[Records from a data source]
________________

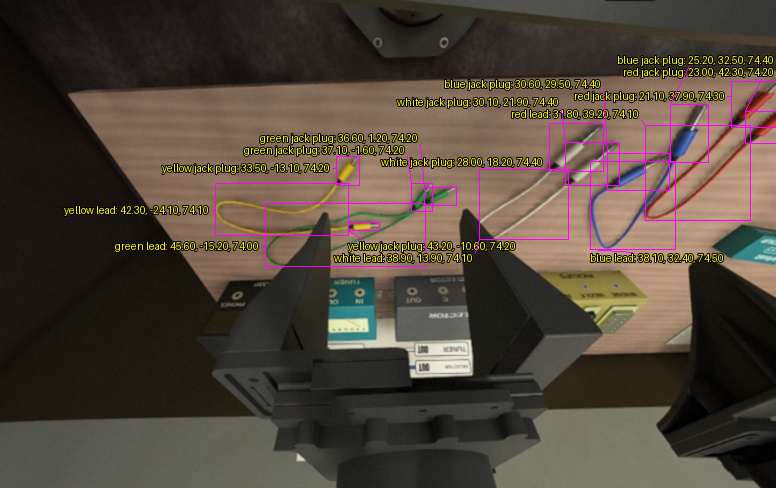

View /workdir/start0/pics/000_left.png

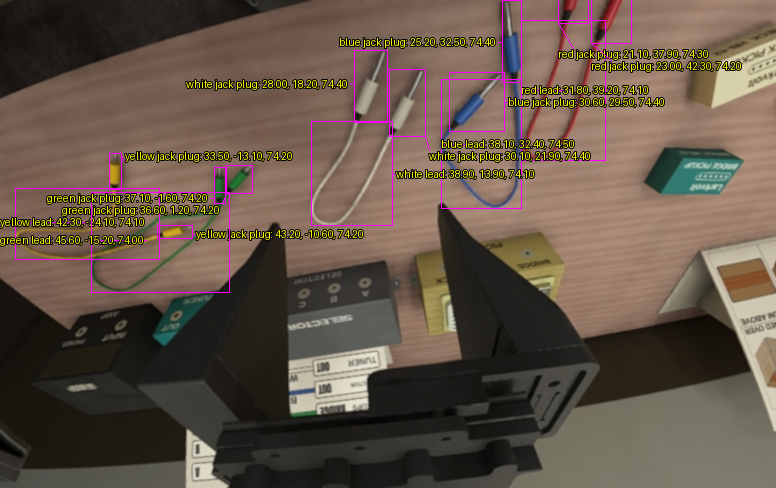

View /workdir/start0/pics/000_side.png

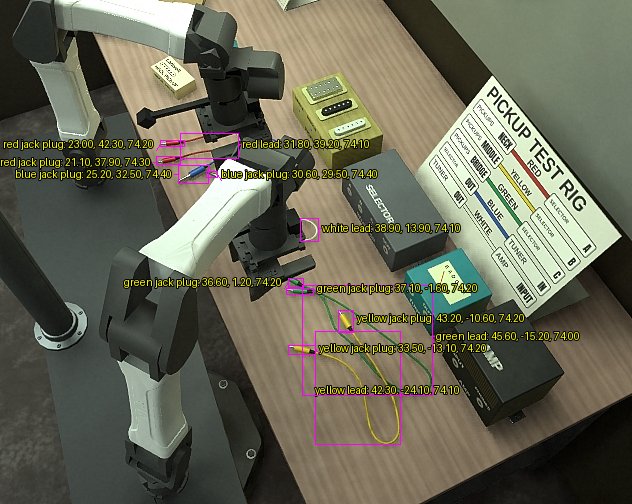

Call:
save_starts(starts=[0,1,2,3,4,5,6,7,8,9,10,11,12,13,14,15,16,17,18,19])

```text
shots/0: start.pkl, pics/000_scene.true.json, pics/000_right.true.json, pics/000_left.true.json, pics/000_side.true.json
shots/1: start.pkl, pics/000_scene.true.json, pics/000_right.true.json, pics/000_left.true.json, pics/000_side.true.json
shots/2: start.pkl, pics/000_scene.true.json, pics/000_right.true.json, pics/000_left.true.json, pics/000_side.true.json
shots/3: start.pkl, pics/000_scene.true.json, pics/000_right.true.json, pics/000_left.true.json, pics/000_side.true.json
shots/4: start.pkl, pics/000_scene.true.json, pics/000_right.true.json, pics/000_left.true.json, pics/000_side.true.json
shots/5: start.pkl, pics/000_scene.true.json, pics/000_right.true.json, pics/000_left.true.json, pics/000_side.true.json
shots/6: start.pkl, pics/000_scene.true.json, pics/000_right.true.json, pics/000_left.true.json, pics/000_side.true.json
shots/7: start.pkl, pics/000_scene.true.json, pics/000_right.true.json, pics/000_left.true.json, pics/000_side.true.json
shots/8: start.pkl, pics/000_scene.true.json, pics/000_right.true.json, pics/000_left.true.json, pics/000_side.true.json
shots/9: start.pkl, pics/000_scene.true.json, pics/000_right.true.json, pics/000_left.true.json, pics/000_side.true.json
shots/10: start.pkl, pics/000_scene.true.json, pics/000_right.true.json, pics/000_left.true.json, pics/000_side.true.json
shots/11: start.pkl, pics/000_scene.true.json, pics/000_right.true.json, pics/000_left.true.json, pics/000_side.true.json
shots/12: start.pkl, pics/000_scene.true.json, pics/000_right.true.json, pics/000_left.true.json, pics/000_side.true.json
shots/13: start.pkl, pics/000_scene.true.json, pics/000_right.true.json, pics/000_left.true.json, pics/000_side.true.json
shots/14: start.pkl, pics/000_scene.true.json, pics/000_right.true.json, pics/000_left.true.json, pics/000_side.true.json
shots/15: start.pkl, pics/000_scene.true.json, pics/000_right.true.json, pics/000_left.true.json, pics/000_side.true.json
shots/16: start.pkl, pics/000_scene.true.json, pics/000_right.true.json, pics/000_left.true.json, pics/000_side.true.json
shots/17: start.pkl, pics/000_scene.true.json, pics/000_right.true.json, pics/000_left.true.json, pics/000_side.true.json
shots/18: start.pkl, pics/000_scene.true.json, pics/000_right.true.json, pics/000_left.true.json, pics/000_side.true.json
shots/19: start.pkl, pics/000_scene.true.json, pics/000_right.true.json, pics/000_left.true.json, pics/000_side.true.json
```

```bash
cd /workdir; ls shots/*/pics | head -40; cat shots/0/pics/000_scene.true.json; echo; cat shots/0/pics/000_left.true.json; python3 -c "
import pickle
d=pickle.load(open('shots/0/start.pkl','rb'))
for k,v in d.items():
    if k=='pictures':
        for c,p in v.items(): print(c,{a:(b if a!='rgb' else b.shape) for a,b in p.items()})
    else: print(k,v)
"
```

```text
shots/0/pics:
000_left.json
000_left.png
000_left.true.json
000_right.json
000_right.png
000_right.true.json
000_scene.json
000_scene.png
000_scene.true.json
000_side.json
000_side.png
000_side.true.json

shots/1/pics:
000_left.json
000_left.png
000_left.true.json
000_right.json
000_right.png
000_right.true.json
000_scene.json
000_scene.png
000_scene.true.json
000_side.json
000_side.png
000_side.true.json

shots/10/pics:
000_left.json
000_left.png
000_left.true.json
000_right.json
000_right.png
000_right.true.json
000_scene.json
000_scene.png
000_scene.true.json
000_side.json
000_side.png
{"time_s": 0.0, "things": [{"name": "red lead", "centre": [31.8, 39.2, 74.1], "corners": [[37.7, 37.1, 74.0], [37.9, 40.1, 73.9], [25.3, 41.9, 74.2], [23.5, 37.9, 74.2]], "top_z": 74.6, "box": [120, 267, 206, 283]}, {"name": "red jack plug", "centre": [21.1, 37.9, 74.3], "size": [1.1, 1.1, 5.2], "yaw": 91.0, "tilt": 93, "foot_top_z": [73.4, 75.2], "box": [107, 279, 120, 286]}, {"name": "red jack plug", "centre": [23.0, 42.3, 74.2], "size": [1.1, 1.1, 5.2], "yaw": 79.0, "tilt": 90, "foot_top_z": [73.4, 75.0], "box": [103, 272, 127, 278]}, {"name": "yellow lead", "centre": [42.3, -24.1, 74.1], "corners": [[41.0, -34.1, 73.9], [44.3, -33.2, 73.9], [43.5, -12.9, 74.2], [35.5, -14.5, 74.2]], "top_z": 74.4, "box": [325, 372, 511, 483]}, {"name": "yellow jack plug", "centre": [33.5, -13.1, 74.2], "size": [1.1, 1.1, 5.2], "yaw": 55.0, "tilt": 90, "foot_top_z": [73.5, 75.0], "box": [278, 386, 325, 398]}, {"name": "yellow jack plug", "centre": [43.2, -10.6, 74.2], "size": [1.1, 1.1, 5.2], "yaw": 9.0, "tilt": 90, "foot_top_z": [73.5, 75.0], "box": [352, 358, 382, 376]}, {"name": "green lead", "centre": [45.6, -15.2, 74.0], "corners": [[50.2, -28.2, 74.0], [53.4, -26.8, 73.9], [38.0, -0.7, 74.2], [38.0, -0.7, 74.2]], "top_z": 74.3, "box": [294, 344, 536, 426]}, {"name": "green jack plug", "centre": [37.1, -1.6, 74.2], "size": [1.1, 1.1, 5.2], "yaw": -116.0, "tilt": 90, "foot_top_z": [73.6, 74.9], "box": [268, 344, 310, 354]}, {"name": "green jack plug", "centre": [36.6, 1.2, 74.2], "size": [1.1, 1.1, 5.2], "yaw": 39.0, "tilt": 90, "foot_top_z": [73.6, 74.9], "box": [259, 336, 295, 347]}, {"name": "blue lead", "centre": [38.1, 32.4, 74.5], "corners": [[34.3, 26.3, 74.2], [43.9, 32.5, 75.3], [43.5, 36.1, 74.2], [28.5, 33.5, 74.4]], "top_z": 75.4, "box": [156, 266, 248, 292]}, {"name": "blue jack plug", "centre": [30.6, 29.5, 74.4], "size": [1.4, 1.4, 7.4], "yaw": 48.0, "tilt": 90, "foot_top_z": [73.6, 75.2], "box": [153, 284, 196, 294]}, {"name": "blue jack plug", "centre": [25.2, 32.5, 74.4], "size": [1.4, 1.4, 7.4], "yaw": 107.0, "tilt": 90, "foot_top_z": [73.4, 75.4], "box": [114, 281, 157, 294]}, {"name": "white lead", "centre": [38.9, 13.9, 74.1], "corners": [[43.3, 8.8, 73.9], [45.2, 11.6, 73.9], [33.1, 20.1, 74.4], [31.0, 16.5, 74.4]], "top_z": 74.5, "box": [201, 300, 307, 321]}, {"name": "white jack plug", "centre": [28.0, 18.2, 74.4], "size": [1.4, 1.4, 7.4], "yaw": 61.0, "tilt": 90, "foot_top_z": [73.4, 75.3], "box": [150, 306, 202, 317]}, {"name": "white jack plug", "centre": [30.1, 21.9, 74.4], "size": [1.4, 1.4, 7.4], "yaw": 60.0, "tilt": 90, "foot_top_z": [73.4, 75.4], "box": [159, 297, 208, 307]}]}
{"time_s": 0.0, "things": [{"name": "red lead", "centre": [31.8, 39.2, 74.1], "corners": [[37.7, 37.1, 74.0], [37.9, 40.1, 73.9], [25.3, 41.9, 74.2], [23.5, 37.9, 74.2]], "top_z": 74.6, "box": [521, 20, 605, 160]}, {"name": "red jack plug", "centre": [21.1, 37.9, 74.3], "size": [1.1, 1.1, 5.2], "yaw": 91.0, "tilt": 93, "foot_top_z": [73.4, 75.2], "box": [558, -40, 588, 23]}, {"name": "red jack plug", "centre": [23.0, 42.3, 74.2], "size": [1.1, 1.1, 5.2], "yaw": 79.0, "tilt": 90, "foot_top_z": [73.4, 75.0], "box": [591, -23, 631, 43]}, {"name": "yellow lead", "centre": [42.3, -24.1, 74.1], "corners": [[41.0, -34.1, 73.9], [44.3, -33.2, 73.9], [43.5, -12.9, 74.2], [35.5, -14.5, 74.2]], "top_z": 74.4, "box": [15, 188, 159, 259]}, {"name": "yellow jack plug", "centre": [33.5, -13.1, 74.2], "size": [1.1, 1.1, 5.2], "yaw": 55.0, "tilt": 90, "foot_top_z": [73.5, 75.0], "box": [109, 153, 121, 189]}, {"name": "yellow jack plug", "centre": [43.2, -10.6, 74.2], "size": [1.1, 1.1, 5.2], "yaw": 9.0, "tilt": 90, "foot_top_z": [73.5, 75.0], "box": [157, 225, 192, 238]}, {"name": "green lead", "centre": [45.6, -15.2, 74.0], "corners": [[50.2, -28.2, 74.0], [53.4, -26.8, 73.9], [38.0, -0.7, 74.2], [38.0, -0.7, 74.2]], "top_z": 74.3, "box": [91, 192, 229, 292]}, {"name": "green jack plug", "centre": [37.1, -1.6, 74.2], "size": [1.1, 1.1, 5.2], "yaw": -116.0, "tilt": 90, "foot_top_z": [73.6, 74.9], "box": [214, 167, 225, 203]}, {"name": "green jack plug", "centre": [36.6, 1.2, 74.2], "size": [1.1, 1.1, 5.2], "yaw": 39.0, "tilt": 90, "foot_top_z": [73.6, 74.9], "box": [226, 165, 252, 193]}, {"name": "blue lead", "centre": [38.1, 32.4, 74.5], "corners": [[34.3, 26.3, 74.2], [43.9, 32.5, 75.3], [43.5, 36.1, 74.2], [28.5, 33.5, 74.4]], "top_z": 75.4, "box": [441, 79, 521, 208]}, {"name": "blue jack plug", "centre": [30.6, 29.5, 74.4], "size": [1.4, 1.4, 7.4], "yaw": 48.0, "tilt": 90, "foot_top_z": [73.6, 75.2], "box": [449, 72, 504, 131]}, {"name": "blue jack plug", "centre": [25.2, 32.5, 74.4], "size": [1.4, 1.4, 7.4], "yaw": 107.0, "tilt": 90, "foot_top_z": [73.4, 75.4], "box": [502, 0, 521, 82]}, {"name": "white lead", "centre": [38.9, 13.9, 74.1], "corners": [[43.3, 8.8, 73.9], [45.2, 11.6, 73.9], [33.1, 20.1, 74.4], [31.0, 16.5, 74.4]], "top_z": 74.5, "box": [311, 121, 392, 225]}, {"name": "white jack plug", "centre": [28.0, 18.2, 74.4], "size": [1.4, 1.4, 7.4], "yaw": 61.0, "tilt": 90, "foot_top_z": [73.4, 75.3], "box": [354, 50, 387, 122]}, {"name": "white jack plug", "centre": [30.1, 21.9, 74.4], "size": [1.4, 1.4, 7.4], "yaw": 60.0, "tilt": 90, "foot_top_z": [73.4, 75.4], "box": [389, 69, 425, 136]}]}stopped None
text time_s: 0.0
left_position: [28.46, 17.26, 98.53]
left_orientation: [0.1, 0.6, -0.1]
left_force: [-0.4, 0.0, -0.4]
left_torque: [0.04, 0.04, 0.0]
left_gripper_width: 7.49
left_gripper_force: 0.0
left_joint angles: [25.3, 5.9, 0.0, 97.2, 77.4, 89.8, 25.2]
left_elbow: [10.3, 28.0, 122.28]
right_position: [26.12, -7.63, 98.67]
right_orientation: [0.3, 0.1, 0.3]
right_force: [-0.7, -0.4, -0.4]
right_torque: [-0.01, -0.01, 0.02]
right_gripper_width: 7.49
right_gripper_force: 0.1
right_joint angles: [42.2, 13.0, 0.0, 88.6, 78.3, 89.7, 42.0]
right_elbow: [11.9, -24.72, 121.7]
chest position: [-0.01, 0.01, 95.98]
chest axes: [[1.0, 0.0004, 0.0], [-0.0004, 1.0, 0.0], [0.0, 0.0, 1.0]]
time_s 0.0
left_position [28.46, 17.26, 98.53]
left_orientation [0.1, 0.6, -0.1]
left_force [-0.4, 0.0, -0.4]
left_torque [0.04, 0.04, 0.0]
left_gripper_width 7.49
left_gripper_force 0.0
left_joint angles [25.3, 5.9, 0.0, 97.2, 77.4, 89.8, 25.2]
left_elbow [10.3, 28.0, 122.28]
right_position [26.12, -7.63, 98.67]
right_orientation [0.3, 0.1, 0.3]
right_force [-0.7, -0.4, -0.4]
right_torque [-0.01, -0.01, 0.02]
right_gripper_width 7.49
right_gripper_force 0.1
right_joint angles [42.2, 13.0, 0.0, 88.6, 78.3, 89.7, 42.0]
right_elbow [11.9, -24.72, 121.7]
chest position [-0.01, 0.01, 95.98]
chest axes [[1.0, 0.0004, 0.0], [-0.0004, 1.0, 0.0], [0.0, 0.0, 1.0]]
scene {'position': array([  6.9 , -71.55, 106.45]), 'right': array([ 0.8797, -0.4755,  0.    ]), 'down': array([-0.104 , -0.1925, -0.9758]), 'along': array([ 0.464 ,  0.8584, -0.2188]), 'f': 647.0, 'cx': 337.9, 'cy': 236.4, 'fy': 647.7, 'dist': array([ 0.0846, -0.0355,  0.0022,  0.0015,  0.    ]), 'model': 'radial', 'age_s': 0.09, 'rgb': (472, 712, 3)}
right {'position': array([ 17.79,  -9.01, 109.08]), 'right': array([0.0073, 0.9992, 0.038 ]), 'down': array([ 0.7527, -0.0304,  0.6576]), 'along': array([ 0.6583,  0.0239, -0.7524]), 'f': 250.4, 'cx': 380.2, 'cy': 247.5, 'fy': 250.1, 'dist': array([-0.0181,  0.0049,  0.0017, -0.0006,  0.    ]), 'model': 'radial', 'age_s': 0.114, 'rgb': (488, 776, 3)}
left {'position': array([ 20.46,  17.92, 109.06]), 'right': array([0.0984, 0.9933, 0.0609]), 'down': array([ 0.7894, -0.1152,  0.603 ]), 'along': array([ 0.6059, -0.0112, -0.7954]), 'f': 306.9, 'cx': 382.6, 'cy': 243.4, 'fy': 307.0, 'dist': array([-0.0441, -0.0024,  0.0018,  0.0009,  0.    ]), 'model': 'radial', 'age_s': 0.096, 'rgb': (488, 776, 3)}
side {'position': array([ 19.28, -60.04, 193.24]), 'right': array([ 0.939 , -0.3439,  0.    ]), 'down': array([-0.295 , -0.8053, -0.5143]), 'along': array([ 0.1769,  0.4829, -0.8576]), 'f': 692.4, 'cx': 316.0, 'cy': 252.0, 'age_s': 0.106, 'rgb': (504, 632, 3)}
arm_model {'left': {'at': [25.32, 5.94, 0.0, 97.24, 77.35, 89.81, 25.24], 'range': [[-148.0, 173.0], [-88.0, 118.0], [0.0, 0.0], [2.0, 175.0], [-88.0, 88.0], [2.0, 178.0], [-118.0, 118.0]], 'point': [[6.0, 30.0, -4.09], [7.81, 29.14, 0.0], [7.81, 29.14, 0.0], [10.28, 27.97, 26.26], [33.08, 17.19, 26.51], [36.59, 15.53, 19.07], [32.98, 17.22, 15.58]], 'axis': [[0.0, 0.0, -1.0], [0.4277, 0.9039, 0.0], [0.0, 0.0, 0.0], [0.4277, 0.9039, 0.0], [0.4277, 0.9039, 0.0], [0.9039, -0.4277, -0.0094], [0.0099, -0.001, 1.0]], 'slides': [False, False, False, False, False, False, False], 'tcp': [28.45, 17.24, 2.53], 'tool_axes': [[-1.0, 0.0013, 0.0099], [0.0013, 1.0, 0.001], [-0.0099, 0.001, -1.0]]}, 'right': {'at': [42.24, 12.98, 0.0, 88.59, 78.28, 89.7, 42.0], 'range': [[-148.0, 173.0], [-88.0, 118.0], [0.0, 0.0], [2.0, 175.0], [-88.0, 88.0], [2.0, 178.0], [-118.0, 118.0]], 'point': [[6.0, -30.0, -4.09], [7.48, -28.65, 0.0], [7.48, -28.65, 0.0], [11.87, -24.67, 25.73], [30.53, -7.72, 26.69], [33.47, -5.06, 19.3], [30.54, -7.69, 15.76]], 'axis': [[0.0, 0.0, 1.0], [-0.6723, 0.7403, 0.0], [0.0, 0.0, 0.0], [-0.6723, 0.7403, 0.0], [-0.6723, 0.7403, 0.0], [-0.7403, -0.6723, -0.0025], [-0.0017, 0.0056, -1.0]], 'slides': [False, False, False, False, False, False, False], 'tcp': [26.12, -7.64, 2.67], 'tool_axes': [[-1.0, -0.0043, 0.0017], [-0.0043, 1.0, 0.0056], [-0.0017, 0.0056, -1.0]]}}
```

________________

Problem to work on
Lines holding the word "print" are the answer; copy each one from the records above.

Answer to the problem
        for c,p in v.items(): print(c,{a:(b if a!='rgb' else b.shape) for a,b in p.items()})
    else: print(k,v)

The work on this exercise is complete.